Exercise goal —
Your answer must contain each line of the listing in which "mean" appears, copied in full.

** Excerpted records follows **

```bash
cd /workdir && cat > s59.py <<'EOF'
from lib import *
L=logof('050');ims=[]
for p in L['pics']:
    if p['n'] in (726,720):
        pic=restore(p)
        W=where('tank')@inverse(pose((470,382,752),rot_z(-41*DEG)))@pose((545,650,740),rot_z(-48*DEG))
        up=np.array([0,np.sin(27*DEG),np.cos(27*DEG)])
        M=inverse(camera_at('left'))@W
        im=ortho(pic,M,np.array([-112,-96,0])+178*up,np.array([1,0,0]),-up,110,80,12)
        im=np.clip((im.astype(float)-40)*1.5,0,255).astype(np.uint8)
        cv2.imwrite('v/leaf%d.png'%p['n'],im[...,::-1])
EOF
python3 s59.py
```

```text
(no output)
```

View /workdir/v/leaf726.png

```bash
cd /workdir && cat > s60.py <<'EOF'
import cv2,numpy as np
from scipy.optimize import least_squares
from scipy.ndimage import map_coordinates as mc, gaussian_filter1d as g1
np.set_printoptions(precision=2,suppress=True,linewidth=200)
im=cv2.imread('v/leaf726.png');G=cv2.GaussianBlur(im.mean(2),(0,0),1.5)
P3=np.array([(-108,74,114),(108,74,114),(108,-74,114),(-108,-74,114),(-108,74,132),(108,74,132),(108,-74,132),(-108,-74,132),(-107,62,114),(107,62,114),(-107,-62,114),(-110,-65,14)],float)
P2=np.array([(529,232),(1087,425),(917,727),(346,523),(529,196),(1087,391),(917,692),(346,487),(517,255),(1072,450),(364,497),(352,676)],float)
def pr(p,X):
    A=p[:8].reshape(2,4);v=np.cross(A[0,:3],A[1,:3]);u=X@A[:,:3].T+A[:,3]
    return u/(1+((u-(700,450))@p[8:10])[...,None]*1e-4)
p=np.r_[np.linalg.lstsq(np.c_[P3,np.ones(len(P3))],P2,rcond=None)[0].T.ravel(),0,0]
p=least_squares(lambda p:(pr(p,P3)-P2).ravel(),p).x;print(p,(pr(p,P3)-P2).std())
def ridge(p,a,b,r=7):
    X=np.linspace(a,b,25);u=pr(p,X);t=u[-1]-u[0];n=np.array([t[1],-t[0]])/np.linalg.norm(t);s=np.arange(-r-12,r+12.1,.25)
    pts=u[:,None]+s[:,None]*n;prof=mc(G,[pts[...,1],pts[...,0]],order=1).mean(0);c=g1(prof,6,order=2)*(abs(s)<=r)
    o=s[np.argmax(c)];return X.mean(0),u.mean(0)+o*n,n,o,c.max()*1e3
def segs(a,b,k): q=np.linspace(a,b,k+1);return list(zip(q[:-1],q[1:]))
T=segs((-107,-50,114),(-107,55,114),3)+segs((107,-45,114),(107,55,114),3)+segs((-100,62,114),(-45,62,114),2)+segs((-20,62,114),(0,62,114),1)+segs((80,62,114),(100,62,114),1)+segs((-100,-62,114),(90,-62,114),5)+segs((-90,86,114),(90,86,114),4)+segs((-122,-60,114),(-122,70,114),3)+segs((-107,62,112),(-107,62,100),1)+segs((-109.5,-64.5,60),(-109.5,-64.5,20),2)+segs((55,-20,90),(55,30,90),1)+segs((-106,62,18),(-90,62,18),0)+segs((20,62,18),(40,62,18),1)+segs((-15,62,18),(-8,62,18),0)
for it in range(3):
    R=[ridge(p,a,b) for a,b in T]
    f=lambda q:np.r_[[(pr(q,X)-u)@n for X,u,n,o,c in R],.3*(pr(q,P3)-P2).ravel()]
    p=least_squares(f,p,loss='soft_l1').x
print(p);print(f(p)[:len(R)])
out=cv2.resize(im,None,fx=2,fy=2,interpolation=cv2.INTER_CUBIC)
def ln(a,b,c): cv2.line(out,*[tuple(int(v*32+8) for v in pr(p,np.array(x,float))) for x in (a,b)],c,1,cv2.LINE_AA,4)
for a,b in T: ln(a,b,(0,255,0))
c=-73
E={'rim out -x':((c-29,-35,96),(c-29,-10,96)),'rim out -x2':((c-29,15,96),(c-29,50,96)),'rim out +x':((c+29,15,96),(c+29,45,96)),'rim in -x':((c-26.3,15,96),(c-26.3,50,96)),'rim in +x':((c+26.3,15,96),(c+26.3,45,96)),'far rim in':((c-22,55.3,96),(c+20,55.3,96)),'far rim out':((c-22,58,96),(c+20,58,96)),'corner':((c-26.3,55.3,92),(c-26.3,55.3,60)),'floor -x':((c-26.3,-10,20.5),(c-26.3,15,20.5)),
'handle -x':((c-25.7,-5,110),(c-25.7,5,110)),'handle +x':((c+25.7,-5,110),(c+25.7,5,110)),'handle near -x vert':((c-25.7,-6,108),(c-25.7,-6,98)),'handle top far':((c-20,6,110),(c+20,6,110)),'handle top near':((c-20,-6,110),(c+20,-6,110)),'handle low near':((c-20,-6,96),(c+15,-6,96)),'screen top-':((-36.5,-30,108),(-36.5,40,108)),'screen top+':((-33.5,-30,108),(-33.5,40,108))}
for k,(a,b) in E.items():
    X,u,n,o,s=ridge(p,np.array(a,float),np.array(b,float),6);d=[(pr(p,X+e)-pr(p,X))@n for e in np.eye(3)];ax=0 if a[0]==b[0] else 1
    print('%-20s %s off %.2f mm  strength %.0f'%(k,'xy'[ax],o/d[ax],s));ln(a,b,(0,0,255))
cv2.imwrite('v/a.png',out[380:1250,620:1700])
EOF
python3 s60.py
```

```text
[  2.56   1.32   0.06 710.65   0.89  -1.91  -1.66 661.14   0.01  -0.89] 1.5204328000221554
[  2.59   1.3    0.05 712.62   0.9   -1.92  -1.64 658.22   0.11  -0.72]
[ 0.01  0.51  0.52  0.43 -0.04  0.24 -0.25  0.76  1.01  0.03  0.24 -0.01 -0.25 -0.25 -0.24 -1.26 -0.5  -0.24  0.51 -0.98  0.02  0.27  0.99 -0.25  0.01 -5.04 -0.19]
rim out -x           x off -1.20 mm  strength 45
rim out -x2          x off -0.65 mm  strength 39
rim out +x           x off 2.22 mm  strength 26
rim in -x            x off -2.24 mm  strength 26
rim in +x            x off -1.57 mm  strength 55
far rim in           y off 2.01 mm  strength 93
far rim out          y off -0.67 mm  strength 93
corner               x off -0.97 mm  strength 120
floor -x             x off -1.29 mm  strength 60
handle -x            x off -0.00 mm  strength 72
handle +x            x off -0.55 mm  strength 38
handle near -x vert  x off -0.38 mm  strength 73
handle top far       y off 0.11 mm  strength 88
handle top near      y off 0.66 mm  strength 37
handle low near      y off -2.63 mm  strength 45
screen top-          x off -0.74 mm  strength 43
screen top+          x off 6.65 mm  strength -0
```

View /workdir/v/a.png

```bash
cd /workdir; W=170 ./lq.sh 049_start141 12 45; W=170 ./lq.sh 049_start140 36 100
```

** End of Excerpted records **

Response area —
im=cv2.imread('v/leaf726.png');G=cv2.GaussianBlur(im.mean(2),(0,0),1.5)
    pts=u[:,None]+s[:,None]*n;prof=mc(G,[pts[...,1],pts[...,0]],order=1).mean(0);c=g1(prof,6,order=2)*(abs(s)<=r)
    o=s[np.argmax(c)];return X.mean(0),u.mean(0)+o*n,n,o,c.max()*1e3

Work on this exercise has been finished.